Consider an amplifying medium, composed of homogeneous broadening four-level atoms as show in figure 26.5, page 557 of textbook.
http://img689.imageshack.us/img689/6108/lt2f.png
Amplification is to occur on the 2-to-1 transition. The medium is pumped by a laser of intensity [itex]I_{p}[/itex], which is resonant with the 3-to-0 transition. The spontaneous decay processes are indicated on the diagram. The total number of gain atoms is [itex]N_{T} = N_{0} + N_{1} + N_{2} + N_{3}[/itex]. The various parameters are:
[itex]k_{32} = 10^{8} \frac{1}{s}; k_{21} = 10^{3} \frac{1}{s}; k_{10} = 10^{8} \frac{1}{s}; k_{30} = k_{31} = k_{20} = 0[/itex]
[itex]σ_{p} = 4x10^{-19} cm^{2}; σ = 2.5x10^{-18} cm^{2}; λ_{30} = 300 nm; λ_{21} = 600 nm; N_{τ} = 2.0x10^{26} m^{-3}[/itex]
Assuming an ideal four-level laser system determine:
a) The pump irradiance required to sustain a small signal gain coefficient of [itex]\frac{0.01}{cm}[/itex]
b) The saturation innradiance.
===
The small-signal gain coefficient [itex]γ_{0}[/itex] and the saturation irradiance [itex]I_{S}[/itex] take the form
[itex]γ_{0} = σR_{p2}\tau_{2}[/itex]
[itex]I_{S} = \frac{hv^{'}}{σ\tau_{2}}[/itex]
===
[itex]R_{p2}[/itex] is a effective pump rate density
[itex]R_{p2} = \frac{κ_{32}}{κ_{3}}(\frac{σ_{p}I_{p}}{hv_{p}}N_{T})[/itex]
===
In a closed system
[itex]κ_{3} = κ_{32} + κ_{31} + κ_{30}[/itex]
===
The lifetime [itex]\tau[/itex] of an energy level is defined to be the inverse of the total decay rate from the level so that
[itex]\tau_{n} = \frac{1}{κ_{n}}, n \epsilon Z[/itex]
===
Planck's constant [itex]h\ =\ 6.62606876(52)\ \times\ 10^{-34}\ J\ s[/itex]
===
The phase velocity [itex]v_{p}[/itex] of a wave can be expressed as
[itex]v_{p} = \frac{ω_{p}}{k_{p}} ≈ \frac{ω}{k}[/itex]
===
[itex]k[/itex] is the propagation constant of a wave that can be expressed as
[itex]k = \frac{2\pi}{λ}[/itex]
Where [itex]λ[/itex] is the wavelength
===
The angular frequency [itex]ω[/itex] of a wave can be expressed as
[itex]ω = 2\pi f[/itex]
Where [itex]f[/itex] is the frequency
===
[itex]\pi ≈ 3.14[/itex]
===
I start off with the equation for the small-signal gain coefficient [itex]γ_{0}[/itex]

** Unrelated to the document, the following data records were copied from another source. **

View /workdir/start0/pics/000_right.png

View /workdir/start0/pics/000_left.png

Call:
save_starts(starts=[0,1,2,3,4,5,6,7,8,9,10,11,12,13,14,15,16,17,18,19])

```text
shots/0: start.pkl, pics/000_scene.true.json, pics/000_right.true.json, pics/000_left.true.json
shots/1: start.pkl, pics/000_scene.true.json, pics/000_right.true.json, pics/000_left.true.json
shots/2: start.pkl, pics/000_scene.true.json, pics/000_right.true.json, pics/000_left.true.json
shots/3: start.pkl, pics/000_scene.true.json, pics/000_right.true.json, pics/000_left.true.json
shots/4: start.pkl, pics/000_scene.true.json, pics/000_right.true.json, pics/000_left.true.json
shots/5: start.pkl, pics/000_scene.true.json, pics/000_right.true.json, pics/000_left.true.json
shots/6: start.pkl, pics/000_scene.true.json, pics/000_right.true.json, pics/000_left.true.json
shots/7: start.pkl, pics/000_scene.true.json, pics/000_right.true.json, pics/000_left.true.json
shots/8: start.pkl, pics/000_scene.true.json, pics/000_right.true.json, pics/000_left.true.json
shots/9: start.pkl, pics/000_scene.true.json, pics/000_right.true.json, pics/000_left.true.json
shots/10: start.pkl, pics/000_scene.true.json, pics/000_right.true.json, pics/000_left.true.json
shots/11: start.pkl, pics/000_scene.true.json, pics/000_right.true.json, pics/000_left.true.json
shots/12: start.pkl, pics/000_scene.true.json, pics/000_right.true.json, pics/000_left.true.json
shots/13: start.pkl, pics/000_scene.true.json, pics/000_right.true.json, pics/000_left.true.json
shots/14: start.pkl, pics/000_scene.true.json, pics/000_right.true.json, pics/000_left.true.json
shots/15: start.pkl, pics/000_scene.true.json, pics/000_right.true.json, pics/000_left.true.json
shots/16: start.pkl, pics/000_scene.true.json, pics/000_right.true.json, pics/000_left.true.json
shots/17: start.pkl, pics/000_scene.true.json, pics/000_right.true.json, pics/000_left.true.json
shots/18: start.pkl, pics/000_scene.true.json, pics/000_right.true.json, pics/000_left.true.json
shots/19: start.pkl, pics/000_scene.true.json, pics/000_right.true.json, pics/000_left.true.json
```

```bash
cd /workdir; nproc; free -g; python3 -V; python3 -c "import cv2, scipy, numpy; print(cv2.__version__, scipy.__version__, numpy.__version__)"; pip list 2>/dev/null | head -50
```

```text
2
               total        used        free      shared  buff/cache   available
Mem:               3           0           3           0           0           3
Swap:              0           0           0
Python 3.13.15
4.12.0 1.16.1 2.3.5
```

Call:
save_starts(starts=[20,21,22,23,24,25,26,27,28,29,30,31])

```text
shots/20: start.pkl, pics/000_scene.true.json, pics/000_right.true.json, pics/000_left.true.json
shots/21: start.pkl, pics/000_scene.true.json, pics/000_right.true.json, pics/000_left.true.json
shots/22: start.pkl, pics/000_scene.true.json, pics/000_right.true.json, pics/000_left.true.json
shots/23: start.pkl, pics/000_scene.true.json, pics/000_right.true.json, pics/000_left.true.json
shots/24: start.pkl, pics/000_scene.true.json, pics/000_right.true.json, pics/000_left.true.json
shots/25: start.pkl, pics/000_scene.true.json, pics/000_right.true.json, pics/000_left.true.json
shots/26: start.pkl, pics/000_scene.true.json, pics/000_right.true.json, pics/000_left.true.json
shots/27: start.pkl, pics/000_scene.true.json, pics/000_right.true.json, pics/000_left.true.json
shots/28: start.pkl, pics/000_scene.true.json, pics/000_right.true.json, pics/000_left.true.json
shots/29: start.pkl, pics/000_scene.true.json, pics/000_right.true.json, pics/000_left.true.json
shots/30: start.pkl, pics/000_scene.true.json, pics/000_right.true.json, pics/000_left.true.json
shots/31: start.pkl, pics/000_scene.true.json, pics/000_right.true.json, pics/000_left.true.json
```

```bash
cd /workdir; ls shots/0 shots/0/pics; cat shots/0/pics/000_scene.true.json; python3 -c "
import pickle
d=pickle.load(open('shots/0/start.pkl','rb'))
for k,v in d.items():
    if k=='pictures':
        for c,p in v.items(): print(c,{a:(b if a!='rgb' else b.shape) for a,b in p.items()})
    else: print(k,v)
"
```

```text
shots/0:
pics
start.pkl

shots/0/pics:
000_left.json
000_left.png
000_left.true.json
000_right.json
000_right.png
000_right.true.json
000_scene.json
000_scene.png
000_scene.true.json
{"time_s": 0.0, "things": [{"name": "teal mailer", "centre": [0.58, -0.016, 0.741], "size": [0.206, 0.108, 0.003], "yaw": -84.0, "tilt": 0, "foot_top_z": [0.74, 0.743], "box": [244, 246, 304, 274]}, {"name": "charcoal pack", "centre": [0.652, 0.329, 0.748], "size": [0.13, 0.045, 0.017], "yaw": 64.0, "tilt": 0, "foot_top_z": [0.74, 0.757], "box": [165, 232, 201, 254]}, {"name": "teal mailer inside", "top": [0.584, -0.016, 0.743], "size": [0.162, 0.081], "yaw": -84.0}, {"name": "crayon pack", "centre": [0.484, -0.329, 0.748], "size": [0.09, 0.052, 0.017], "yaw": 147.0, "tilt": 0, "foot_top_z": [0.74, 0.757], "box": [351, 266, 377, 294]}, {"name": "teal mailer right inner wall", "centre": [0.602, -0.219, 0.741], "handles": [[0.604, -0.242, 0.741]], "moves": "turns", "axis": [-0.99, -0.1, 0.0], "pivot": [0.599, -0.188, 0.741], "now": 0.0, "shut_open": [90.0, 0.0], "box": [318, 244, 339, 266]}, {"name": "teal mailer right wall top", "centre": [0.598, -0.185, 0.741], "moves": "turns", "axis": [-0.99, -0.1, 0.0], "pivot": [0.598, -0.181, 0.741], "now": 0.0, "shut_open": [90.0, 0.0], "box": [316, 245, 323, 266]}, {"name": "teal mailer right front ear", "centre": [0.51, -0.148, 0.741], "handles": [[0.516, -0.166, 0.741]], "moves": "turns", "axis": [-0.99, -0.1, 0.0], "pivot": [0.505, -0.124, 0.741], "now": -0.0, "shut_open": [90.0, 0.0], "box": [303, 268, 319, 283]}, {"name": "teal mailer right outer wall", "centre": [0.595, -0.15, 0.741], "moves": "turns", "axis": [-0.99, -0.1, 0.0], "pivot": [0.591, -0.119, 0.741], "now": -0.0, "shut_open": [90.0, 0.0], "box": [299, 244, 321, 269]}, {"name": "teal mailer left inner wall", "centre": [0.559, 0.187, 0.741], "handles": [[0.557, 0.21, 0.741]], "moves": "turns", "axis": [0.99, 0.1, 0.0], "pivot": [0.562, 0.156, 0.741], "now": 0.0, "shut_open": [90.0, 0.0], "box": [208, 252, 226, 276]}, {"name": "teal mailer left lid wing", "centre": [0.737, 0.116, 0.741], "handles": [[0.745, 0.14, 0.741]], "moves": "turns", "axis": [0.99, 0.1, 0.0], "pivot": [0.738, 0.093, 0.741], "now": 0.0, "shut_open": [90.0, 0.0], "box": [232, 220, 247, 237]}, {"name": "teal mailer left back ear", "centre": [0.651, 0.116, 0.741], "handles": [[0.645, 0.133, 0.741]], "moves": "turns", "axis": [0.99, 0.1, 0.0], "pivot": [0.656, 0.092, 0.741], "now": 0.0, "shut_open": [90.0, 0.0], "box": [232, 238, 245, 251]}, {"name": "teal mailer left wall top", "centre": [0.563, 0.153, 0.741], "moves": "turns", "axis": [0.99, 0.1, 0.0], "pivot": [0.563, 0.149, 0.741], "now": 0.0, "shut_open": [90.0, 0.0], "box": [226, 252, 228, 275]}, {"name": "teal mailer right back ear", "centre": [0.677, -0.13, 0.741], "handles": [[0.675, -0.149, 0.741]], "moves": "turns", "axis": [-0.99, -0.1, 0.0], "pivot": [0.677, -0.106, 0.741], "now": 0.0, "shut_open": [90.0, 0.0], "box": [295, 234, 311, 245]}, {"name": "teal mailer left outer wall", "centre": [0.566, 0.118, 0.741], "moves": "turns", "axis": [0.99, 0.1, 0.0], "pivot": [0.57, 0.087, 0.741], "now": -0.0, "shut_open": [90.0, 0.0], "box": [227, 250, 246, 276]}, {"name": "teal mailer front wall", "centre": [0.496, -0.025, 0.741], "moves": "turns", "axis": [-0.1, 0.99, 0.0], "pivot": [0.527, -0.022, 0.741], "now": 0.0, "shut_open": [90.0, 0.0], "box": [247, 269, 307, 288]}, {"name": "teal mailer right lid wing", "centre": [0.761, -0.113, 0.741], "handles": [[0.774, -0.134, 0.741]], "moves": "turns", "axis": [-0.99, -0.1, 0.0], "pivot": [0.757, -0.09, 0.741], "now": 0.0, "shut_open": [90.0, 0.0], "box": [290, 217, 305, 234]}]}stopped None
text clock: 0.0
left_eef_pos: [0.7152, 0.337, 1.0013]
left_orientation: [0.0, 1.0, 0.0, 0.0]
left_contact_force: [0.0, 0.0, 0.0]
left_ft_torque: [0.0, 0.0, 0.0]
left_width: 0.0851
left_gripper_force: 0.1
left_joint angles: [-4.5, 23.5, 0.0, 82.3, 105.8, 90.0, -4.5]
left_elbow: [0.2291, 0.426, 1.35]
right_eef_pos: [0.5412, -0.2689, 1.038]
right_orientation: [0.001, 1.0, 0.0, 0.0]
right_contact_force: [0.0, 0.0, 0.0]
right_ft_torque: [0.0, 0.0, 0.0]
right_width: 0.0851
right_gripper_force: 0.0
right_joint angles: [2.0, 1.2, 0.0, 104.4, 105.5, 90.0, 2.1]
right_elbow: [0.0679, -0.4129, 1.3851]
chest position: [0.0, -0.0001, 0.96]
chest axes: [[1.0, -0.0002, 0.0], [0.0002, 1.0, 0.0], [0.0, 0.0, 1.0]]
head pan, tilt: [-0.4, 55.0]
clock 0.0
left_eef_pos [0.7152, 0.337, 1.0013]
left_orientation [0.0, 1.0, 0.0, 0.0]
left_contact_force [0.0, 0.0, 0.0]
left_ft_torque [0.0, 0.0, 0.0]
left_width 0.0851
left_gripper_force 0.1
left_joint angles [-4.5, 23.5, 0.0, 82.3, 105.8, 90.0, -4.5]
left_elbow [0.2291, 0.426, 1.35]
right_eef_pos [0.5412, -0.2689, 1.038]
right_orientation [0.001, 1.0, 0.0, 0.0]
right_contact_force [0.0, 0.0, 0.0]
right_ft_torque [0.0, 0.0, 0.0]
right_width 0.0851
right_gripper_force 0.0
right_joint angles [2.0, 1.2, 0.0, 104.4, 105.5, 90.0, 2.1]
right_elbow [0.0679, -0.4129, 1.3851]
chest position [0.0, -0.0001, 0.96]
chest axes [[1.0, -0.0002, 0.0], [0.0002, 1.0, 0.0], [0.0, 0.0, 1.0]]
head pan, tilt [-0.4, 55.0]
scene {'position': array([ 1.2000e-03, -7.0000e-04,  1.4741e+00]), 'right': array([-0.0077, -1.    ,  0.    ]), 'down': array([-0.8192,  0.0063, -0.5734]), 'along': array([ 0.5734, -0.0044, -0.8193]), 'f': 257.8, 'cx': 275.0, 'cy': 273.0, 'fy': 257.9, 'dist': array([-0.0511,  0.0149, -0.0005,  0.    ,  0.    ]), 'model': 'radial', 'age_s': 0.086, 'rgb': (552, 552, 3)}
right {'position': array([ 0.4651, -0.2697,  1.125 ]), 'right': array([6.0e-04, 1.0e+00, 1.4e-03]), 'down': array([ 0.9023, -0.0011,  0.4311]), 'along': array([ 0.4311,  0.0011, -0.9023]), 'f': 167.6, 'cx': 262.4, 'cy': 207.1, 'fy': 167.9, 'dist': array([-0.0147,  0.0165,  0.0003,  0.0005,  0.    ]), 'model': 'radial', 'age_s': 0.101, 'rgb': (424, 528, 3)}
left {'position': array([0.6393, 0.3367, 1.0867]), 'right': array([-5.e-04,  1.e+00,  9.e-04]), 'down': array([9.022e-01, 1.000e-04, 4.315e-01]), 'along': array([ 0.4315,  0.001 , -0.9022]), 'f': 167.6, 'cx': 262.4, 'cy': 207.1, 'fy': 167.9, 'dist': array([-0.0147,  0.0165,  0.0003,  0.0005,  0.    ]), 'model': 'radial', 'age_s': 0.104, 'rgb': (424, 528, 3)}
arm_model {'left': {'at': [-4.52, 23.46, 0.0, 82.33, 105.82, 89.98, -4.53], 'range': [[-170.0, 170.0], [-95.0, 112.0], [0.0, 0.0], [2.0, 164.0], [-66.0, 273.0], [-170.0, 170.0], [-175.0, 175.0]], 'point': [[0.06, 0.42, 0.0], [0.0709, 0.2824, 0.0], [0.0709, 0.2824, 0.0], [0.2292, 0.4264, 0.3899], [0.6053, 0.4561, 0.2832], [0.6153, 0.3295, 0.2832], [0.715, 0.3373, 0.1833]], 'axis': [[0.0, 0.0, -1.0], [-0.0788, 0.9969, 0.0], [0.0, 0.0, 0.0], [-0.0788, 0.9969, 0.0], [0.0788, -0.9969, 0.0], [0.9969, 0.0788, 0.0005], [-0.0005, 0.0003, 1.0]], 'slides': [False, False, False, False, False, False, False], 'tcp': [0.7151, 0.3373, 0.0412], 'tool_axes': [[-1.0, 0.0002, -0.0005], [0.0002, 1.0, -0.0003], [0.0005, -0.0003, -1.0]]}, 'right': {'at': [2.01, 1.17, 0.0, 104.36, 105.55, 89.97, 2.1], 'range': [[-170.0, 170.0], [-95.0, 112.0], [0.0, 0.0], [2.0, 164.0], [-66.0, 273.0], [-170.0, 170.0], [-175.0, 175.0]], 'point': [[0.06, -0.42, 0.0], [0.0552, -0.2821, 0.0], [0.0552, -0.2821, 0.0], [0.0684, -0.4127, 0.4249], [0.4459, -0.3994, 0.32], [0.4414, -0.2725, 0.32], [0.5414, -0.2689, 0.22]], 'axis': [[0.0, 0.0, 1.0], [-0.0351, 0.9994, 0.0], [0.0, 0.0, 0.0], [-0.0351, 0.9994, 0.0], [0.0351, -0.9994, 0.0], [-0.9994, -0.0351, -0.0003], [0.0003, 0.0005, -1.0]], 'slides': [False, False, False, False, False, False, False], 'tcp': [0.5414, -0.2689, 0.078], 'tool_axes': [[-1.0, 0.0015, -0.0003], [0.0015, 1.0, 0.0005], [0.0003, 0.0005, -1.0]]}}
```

[itex]γ_{0} = σR_{p2}\tau_{2}[/itex] [1]
and plug in the equation for [itex]R_{p2}[/itex] effective pump rate density
[itex]R_{p2} = \frac{κ_{32}}{κ_{3}}(\frac{σ_{p}I_{p}}{hv_{p}}N_{T})[/itex] [2]
into [1].
This yields
[itex]γ_{0} = σ\frac{κ_{32}}{κ_{3}}(\frac{σ_{p}I_{p}}{hv_{p}}N_{T})\tau_{2}[/itex]
I solve this equation for the pump irradiance [itex]I_{p}[/itex] and get
[itex]I_{p} = \frac{γ_{0}κ_{3}hv_{p}κ_{2}}{σκ_{32}σ_{p}N_{T}}[/itex] [3]
I know that for a closed system
[itex]κ_{3} = κ_{32} + κ_{31} + κ_{30}[/itex]
Looking at the given variables I get
[itex]κ_{3} = κ_{32} + 0 + 0 = κ_{32}[/itex]
Substituting this into [3] yields
[itex]I_{p} = \frac{γ_{0}κ_{32}hv_{p}κ_{2}}{σκ_{32}σ_{p}N_{T}}[/itex] [3]
Simplifying this yields
[itex]I_{p} = \frac{γ_{0}hv_{p}κ_{2}}{σσ_{p}N_{T}}[/itex] [4]
At this point it looks like I'm very close to solving this problem as all but one variable the phase velocity [itex]v_{p}[/itex] is given. As mentioned in the relevant equations
[itex]v_{p} = \frac{ω}{k}[/itex]
This however doesn't really help me. So there must be some other way of expressing the phase velocity [itex]v_{p}[/itex] that I'm not aware of. Once I figure this out I should be able to solve this problem easily. My book doesn't have any examples in this section and I can't seem to find similar questions on the internet, hence I'm stuck and not really sure how to proceed.
Thanks for any help.
Consider an amplifying medium, composed of homogeneous broadening four-level atoms as show in figure 26.5, page 557 of textbook.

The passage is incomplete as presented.